A vinculação do Novo Banco de Desenvolvimento ao fórum BRICS também fortalece sua relevância geopolítica. Apesar de ter sido criado pelos membros fundadores do BRICS, o Novo Banco de Desenvolvimento é uma estrutura separada, que conta com países-membros de fora do bloco, como Uruguai e Bangladesh.
“O banco não tem ‘BRICS’ no nome justamente porque tem vocação para se expandir”, notou De Conti. “O banco é chamado de ‘novo’ porque foi criado pelo Sul Global, […] por países não completamente alinhados à hegemonia dos EUA. É ‘novo’ porque nasceu em teoria para financiamento de investimento verde.”

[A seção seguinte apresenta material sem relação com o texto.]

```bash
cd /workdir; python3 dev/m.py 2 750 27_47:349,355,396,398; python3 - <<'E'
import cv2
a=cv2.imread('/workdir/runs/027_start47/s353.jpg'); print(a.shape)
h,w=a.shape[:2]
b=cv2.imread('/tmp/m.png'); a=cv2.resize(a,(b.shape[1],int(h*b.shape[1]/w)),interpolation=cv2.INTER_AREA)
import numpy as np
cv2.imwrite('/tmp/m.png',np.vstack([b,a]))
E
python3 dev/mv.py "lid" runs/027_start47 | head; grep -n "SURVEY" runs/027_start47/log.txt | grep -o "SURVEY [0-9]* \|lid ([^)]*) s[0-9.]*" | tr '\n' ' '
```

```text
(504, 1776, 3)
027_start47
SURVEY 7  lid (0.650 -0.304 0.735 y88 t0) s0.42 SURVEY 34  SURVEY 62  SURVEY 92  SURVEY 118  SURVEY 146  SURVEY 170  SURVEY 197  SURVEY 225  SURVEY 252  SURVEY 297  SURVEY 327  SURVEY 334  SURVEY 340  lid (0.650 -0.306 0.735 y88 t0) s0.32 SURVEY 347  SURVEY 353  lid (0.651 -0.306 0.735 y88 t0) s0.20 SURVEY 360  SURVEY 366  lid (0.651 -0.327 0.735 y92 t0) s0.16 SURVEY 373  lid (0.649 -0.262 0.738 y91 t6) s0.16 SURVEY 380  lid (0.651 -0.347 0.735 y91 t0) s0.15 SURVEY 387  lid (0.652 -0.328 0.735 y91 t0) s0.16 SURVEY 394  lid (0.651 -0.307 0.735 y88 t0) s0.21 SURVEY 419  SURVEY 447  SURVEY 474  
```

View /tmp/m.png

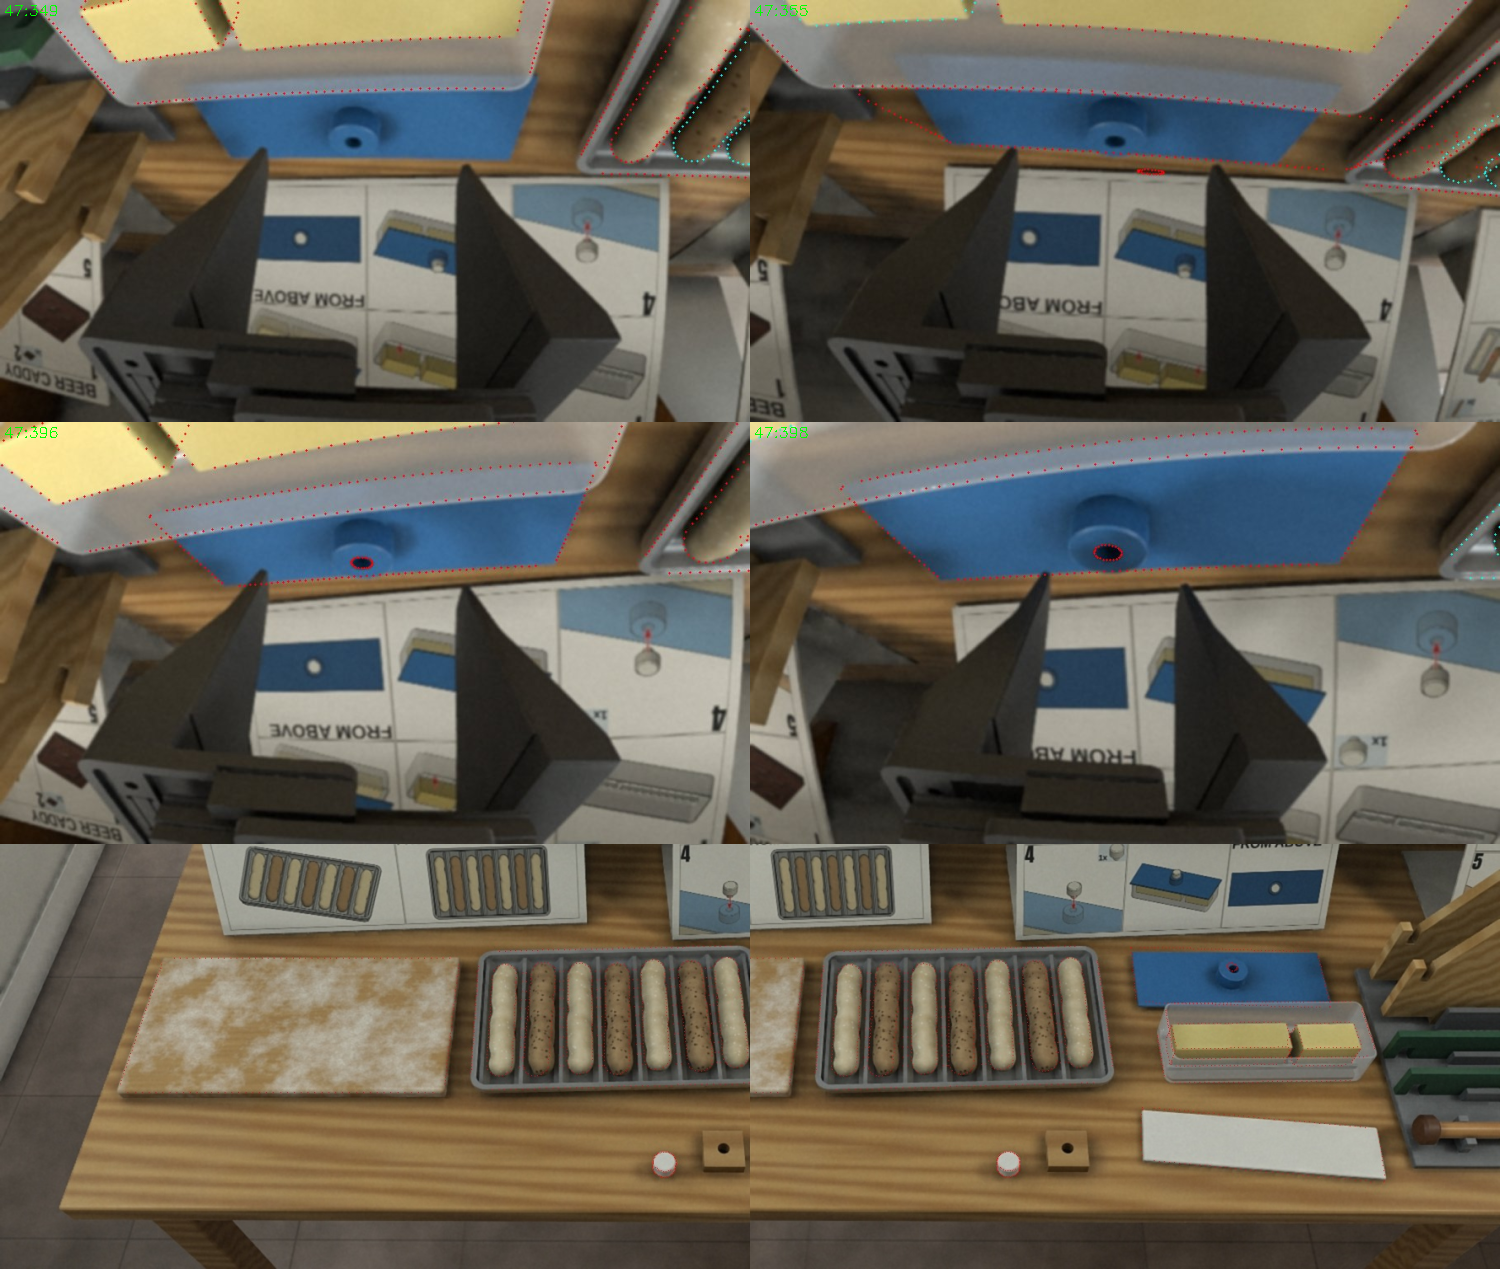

A relevância geopolítica do banco o coloca em posição privilegiada para promover temas difíceis, como a reforma do sistema de governança financeira global. Estabelecido no período pós-Segunda Guerra Mundial na Conferência de Bretton Woods, este sistema é associado a instituições como o Banco Mundial e o Fundo Monetário Internacional e está centrado no uso de uma moeda hegemônica: o dólar.
“Está cada vez mais clara a necessidade de reforma do sistema financeiro internacional, e o banco do BRICS pode ter um papel nisso”, acredita De Conti. “O banco já inova ao propor uma estrutura de governança simétrica: os cinco membros do BRICS originais têm o mesmo poder de voto, enquanto no FMI os EUA têm de longe o maior poder de voto e veto.”
Ao contrário de seus pares de Bretton Woods, o Novo Banco de Desenvolvimento tampouco impõe pacotes amplos de condicionalidades aos países que recebem recursos.
“O crédito do FMI vem com um pacote de recomendações, que vão desde a implementação de medidas de austeridade fiscal, até reformas no sistema previdenciário e no mercado de trabalho”, disse De Conti. “As instituições de Bretton Woods são muito mais interventoras, elas tentam impor um certo modelo econômico que o Banco do BRICS não tenta impor.”
Mas os obstáculos para a implementação de um sistema financeiro internacional mais justo são significativos. A meta de concessão de créditos exclusivamente em moeda local para que o banco escape da armadilha do dólar, por exemplo, não deve ser atingida no curto e médio prazo.
“Não sou otimista no sentido de dizer que isso é fácil. Existem grandes obstáculos, tanto técnicos, quanto na esfera da economia política. Mas eu acho que é fundamental. Os [membros do] BRICS enquanto enfrentamento da ordem econômica estabelecida têm a obrigação, moral inclusive, de se esforçar nessa direção“, concluiu De Conti.